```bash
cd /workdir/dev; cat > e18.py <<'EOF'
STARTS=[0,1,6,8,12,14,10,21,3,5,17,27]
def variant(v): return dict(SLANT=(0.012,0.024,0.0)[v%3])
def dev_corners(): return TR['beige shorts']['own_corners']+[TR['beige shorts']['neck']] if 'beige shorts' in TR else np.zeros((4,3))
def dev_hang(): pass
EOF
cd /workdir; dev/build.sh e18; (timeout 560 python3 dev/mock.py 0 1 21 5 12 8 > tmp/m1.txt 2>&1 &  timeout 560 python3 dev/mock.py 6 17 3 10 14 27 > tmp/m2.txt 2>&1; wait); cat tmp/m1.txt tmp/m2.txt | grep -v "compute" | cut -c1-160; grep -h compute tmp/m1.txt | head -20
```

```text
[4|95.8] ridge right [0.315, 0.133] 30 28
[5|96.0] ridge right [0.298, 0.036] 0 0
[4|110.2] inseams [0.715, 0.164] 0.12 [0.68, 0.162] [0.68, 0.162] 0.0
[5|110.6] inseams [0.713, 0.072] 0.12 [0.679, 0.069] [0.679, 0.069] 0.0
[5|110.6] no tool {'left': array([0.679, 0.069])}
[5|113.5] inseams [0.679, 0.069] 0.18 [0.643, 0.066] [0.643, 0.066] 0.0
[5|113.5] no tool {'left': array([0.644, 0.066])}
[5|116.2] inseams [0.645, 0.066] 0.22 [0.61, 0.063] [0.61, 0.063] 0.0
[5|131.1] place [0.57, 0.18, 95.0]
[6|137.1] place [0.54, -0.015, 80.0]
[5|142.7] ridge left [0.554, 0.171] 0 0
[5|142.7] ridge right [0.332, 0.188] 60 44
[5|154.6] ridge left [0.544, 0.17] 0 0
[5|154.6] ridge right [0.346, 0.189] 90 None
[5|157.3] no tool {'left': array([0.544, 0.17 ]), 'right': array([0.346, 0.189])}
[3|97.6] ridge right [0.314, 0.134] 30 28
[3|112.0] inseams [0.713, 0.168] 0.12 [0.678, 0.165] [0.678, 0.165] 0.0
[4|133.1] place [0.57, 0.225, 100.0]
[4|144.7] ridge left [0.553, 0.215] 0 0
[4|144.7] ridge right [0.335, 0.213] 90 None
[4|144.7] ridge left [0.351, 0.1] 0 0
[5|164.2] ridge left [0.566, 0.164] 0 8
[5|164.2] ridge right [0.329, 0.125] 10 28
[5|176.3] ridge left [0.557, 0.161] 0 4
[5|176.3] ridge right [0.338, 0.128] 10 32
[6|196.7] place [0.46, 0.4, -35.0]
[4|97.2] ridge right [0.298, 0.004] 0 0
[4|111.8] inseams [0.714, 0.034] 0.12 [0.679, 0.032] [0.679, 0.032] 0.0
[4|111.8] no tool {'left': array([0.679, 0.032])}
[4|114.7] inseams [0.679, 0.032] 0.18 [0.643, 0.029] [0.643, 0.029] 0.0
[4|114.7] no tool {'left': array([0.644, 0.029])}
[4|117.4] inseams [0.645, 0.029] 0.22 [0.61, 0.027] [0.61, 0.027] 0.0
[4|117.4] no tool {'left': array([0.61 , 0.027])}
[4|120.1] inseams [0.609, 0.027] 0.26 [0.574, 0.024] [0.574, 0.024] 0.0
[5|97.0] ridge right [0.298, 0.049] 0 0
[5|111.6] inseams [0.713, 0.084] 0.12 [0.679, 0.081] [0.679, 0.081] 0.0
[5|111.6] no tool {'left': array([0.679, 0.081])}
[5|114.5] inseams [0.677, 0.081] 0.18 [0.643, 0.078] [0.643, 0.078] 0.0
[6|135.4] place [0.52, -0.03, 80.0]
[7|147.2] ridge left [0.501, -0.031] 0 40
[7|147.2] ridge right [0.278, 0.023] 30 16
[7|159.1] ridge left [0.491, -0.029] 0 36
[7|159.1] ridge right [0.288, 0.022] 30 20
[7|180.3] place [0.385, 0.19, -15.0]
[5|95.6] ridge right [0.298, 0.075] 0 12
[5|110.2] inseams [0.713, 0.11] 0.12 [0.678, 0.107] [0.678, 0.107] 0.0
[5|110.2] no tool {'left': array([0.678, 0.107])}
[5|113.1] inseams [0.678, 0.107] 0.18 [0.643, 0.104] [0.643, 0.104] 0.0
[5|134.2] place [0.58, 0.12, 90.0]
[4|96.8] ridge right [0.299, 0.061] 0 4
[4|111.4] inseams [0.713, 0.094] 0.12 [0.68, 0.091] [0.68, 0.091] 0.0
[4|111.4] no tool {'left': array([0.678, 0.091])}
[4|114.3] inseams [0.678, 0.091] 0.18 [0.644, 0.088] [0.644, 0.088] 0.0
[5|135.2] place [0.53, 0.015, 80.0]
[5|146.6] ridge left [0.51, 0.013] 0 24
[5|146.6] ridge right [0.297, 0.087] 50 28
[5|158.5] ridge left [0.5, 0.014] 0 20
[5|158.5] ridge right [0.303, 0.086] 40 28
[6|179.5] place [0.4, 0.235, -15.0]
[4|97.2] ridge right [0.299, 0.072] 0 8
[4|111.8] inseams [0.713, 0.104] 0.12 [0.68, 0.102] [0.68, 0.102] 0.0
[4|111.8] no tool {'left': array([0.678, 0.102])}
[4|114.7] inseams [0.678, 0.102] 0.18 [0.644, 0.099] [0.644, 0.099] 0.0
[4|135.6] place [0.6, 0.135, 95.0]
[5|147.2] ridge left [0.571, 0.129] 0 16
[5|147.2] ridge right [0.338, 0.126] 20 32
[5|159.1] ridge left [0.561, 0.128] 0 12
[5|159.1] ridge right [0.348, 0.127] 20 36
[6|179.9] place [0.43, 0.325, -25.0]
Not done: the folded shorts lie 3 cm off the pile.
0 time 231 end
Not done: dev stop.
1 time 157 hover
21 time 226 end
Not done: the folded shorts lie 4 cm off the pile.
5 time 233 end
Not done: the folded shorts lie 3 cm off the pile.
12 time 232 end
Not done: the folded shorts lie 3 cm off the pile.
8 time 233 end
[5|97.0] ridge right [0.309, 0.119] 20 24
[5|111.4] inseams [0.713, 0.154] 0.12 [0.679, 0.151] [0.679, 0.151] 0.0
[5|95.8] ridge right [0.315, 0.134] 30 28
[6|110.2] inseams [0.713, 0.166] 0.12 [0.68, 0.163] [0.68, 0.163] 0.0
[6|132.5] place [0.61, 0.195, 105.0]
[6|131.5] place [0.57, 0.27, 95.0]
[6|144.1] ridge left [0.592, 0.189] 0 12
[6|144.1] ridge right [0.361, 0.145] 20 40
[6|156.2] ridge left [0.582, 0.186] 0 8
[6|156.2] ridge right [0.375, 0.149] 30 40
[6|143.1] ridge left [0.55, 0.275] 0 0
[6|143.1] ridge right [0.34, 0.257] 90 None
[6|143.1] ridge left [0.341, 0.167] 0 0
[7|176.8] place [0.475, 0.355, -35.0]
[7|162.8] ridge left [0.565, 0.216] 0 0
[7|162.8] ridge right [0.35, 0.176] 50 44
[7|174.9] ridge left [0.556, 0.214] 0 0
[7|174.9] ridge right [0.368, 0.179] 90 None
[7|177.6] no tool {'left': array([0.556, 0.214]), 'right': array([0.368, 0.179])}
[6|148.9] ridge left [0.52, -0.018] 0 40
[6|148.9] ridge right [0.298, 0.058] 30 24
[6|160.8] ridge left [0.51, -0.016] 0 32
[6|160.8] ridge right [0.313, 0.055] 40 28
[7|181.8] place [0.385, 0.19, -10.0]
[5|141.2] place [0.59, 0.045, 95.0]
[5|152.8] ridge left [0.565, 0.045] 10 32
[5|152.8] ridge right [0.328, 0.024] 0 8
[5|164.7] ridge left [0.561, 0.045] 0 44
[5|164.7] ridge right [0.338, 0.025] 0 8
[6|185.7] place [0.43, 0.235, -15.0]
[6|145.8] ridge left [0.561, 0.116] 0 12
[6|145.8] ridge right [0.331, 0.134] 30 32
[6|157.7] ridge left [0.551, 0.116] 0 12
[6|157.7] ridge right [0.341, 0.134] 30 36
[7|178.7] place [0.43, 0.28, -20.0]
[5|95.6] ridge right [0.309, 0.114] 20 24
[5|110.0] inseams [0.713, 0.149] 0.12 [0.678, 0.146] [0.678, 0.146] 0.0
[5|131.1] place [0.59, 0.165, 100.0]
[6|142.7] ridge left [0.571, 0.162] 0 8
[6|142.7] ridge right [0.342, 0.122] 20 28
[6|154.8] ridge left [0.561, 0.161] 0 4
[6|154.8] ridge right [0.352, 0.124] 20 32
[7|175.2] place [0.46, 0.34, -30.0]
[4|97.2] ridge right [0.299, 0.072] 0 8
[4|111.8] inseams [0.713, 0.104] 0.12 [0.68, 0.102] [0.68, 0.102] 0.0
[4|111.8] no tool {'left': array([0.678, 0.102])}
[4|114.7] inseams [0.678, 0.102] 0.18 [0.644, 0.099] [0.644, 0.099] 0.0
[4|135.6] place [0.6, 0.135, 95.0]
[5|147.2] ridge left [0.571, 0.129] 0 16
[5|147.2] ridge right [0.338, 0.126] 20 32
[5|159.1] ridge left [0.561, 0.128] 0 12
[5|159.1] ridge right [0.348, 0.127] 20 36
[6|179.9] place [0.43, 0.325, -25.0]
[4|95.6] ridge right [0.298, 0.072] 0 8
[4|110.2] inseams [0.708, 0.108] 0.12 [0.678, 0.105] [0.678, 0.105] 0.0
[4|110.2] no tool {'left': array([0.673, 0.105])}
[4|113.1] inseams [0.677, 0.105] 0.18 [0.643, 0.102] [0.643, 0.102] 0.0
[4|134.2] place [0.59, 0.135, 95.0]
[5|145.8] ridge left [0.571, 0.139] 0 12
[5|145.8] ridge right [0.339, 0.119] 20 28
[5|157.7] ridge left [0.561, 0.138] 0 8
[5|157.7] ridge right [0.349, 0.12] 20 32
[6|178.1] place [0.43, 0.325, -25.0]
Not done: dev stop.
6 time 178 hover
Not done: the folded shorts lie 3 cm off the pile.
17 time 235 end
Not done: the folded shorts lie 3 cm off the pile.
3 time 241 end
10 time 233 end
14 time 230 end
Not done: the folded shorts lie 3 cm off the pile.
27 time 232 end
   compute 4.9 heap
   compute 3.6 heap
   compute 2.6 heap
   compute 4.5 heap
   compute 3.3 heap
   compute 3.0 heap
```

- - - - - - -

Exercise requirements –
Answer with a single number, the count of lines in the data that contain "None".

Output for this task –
4